Ik had eens een fanatieke leerling die voor een half jaar stage naar Japan moest. Hij was bij mijn school omdat hij die ouderwetse, strenge militaire manier wel bij hem vond passen. Toen hij terug kwam, vroeg ik hem vanzelfsprekend of hij aldaar ook budo had beoefent. En natuurlijk zei hij: “ja!”. Maar hij was teleurgesteld. De leerlingen hadden er wat door elkaar op de mat gelegen en elke discipline was zoek. Ik vroeg natuurlijk:”Maar heb je de leraar dan niet gevraagd waarom dat zo ging en dat je in Nederland de “Japanse”manier gewend was. Weer antwoordde de leerling: “Ja!”. Het antwoord van de Japanse leraar was geweest, dat hij die oude Japanse manier wel wilde, maar dat er dan geen leerlingen meer kwamen. Japanse jongeren moeten al zo veel op een gedisciplineerde wijze doen… Het deed me denken aan Turken die in de jaren ’60 en ’70 van de vorige eeuw naar Nederland kwamen. Ze proberen hun cultuur te conserveren en zijn daardoor vaak ouderwetser dan de Turken die nu in Turkije wonen.
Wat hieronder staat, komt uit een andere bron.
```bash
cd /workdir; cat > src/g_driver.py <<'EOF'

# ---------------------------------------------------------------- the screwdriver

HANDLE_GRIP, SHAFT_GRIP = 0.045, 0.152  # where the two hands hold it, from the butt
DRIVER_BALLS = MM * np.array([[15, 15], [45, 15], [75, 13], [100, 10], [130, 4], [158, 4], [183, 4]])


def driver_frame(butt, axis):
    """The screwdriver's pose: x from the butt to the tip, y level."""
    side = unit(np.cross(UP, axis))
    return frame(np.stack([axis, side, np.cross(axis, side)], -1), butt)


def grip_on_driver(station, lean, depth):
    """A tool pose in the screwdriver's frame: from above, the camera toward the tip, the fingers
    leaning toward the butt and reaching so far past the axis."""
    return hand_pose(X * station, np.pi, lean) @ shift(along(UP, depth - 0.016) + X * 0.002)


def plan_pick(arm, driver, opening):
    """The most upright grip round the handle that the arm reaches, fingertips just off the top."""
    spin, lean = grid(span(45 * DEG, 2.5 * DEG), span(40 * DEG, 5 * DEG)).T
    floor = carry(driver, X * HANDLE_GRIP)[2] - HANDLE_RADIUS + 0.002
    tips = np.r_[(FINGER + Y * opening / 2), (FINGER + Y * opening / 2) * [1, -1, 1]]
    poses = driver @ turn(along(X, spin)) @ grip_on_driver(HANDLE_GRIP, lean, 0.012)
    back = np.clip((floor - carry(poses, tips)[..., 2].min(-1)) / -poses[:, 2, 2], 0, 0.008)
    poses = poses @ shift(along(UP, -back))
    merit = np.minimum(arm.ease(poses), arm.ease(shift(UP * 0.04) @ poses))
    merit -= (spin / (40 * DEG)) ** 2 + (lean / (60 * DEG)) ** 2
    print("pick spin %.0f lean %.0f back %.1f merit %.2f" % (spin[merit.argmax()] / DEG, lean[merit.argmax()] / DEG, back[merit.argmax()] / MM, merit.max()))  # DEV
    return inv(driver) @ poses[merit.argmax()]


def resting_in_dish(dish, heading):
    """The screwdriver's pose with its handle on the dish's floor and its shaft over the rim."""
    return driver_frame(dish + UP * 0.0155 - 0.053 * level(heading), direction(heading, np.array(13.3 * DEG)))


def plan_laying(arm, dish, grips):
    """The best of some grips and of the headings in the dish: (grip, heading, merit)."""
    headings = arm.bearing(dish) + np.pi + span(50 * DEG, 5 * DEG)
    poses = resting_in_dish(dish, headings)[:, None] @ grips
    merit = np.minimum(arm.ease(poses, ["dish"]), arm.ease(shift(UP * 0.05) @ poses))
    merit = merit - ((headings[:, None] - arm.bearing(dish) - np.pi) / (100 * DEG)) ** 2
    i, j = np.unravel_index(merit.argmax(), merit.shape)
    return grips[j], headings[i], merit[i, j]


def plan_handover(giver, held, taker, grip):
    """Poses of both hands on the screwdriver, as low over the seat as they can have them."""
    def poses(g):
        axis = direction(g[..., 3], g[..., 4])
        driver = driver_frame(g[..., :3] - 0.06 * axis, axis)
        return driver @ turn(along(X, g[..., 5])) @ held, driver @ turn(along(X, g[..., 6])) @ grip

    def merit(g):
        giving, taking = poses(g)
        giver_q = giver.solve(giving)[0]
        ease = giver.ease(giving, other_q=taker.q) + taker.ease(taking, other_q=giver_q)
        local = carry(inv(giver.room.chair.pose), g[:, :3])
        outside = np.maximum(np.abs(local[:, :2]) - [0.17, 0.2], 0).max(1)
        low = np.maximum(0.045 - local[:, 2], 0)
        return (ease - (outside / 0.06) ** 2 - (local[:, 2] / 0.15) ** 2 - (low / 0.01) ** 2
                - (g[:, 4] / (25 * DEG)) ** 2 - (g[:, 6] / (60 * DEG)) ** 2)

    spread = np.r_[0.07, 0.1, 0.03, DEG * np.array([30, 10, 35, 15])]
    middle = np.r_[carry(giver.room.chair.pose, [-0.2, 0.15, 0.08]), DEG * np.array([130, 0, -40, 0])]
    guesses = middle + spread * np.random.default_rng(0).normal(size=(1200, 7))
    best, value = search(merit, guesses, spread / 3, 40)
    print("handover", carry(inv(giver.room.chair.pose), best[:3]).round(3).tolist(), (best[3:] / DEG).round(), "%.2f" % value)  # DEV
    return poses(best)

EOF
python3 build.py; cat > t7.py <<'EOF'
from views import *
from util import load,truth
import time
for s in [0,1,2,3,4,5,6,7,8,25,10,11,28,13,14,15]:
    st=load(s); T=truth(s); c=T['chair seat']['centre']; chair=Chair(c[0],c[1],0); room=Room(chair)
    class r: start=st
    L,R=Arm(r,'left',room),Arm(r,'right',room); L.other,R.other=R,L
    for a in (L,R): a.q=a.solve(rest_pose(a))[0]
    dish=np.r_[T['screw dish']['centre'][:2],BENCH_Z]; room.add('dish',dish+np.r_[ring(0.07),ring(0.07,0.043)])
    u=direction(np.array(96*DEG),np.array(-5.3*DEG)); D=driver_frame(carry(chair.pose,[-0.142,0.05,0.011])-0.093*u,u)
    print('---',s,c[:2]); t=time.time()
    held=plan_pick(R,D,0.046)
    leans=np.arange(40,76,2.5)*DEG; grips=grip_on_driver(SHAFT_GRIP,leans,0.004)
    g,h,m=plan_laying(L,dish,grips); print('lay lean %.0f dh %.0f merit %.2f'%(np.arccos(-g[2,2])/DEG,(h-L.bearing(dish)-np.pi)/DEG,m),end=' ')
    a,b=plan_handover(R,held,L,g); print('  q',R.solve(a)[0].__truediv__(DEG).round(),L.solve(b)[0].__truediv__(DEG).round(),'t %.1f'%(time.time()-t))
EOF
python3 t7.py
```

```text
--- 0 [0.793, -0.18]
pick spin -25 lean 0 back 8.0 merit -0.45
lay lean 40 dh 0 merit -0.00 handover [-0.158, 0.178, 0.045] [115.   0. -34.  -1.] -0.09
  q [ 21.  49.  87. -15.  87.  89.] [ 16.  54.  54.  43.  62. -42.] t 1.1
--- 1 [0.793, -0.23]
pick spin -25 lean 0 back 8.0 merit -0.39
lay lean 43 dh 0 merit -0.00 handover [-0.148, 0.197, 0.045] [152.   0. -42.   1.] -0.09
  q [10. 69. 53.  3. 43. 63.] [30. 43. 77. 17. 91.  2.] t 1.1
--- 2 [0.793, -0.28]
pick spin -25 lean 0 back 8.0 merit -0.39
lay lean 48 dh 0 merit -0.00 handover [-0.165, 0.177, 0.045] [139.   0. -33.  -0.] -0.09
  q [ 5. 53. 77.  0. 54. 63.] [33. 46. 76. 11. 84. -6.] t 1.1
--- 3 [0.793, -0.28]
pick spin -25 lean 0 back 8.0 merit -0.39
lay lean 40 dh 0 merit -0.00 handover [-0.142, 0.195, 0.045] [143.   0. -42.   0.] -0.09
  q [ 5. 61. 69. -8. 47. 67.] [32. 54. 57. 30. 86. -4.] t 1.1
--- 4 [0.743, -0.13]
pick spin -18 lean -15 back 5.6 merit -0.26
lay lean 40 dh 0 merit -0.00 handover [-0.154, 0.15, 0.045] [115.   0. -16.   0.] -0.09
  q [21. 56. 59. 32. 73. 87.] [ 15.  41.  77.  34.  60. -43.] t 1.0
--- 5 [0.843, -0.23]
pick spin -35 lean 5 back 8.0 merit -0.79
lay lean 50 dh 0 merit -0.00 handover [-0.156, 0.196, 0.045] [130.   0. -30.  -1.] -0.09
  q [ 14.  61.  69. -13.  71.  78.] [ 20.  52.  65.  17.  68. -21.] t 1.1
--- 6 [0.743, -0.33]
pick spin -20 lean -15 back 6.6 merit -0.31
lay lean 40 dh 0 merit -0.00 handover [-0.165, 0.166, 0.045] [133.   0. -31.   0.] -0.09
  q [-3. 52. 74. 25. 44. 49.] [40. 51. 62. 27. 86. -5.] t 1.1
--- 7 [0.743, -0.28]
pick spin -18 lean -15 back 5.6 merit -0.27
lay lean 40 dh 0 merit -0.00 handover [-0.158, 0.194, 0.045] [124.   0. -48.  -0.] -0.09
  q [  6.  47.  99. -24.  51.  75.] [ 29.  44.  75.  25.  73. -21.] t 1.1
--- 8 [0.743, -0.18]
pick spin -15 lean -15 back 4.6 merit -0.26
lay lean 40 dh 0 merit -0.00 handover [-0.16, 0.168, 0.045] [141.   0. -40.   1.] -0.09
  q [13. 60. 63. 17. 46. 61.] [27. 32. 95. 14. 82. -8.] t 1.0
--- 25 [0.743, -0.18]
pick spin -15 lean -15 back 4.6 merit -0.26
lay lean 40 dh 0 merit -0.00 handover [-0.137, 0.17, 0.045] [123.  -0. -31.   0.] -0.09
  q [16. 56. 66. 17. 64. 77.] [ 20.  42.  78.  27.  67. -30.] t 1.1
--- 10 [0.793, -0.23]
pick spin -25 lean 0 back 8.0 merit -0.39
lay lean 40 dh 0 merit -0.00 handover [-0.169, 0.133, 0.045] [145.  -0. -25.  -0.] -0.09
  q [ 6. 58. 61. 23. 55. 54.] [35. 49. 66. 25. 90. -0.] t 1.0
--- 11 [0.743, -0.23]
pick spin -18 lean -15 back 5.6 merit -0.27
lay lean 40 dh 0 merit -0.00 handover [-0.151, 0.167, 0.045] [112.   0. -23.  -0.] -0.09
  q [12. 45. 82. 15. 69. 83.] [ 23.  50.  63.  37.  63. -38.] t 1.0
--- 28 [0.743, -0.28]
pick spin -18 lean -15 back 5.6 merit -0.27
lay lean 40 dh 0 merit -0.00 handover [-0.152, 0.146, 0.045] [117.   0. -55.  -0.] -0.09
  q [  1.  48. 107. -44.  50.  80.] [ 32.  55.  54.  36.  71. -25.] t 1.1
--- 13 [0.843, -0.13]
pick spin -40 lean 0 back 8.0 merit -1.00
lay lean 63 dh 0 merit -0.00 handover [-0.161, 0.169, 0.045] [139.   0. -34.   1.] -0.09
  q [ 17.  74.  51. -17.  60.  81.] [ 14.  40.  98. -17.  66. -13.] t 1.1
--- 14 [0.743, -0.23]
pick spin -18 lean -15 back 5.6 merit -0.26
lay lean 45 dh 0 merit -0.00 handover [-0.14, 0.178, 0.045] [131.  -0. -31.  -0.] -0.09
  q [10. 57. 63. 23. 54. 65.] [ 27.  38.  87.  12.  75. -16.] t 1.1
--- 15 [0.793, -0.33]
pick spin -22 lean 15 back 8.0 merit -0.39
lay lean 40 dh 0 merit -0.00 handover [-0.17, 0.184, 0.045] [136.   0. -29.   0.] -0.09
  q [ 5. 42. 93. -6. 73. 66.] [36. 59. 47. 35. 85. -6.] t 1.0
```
Dus je kunt je makkelijk vergissen in een cultuur.
Maar deze Japanners konden er wel om lachen. En snappen mijn punt. En laten we eerlijk zijn, dat is mij ook wel eens overkomen.
Het volgende is mij nog nooit overkomen. Gelukkig! We zien Japanners van enige leeftijd op een officiële happening tameshi giri beoefenen. Dat is snel zwaard trekken en matten snijden. Niet makkelijk! Met publiek! Echte Japanners, met echte hakama aan. En echte mon (clantekens) op hun kimono. Het is interessant om te weten dat Japanners, nog meer dan Nederlanders, erg hechten aan de juiste diploma’s van een officiële stijl. Welke stijl hier wordt getoond weet ik niet. Het zijn dus niet zo maar een stel dikke Amerikaanse hicks met een cold steel ‘katana’ in de backyard. Dit is het echte werk.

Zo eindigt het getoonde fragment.